First, let’s make sure we have the terminology straight. The purchase and financing of a home in Washington is normally accomplished through a borrower signing a (1) “Promissory Note” that obligates the borrower for the debt incurred to purchase the home from the seller and (2) a “Deed of Trust” that secures payment of that new debt (“Note”) by creating a lien against the property for the balance due on the Note.
In Washington State, when a borrower defaults on payments due on the Note, the party entitled to receive payment (“investor”) may elect to sell the property and use the proceeds to pay part or all of the remaining balance due on the Note. This process is called “foreclosure.” It is the Deed of Trust that creates a lien against the home and allows its sale to satisfy the balance due on the Note.
In general, the investor may foreclose with the assistance of the courts (i.e., a “judicial” foreclosure) or without the assistance of the courts (i.e., a “nonjudicial” foreclosure). The majority (99%) of foreclosures on residential property in Washington State are nonjudicial – without the help of the court. Why? Judicial foreclosures are, generally, more expensive and allow the homeowner an additional 8-12 months to live in the home post-foreclosure without making a payment.
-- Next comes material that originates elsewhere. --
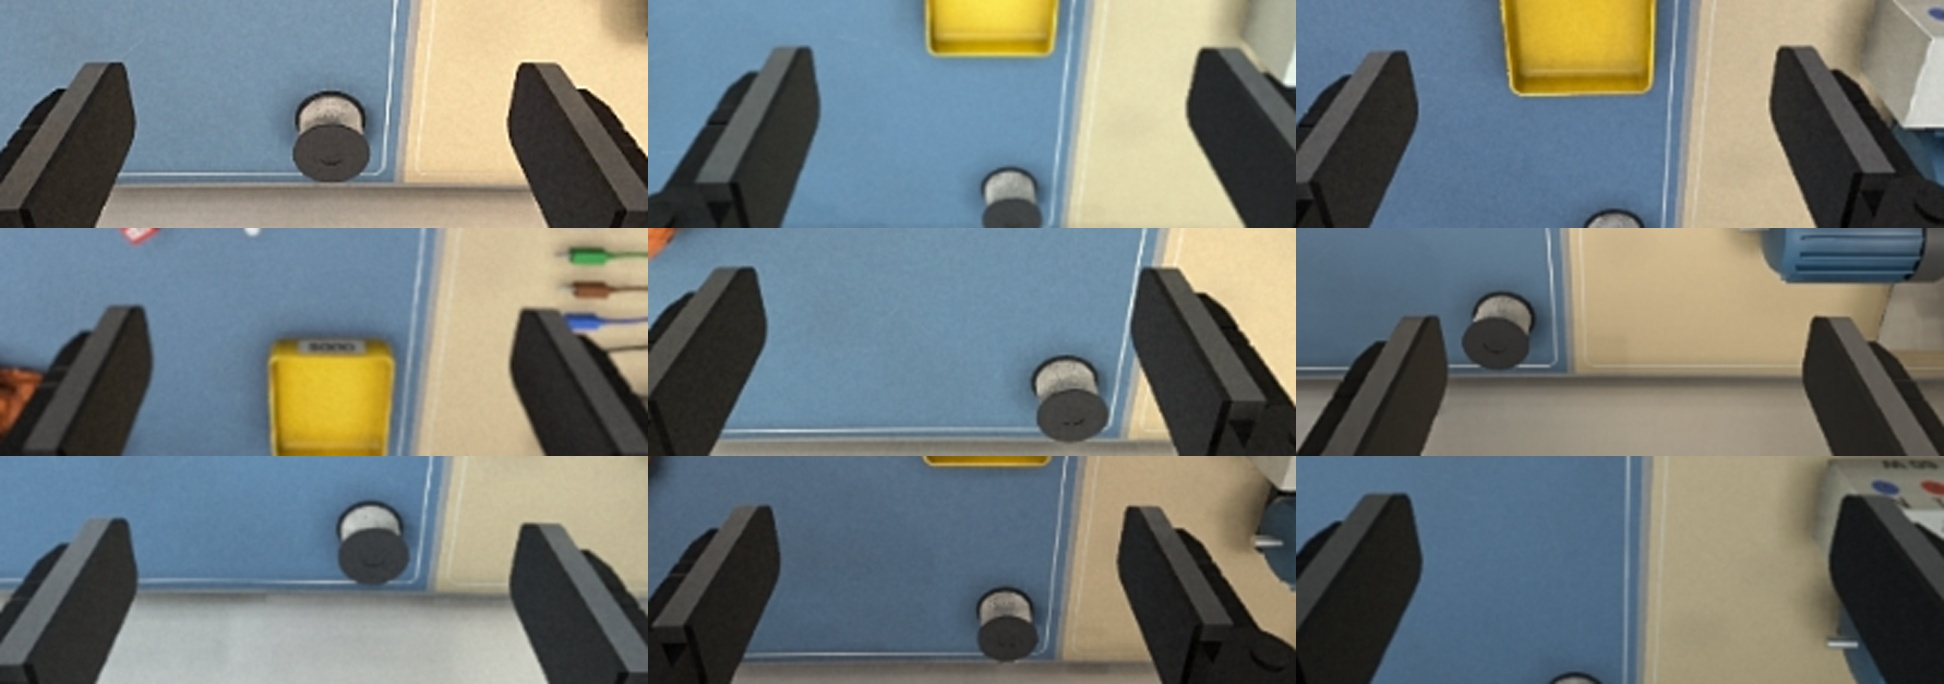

Washington State statutes are clear on the effect of a nonjudicial foreclosure of a consumer loan on residential property. Revised Code of Washington (RCW) 61.24 100 specifically provides:
(1) Except to the extent permitted in this section for deeds of trust securing commercial loans, a deficiency judgment shall not be obtained on the obligations secured by a deed of trust against any borrower, grantor, or guarantor after a trustee’s sale under that deed of trust. (Emphasis added). RCW 61.24.100
Therefore, in short, an investor cannot pursue a borrower for any balance due after completion of a nonjudicial foreclosure on the homeowner’s residence.
Of course, this is a simplified explanation of potentially complex matter. There are always exceptions to the general rule. But this information gives you a good start on an understanding of the potential liability on a home after foreclosure.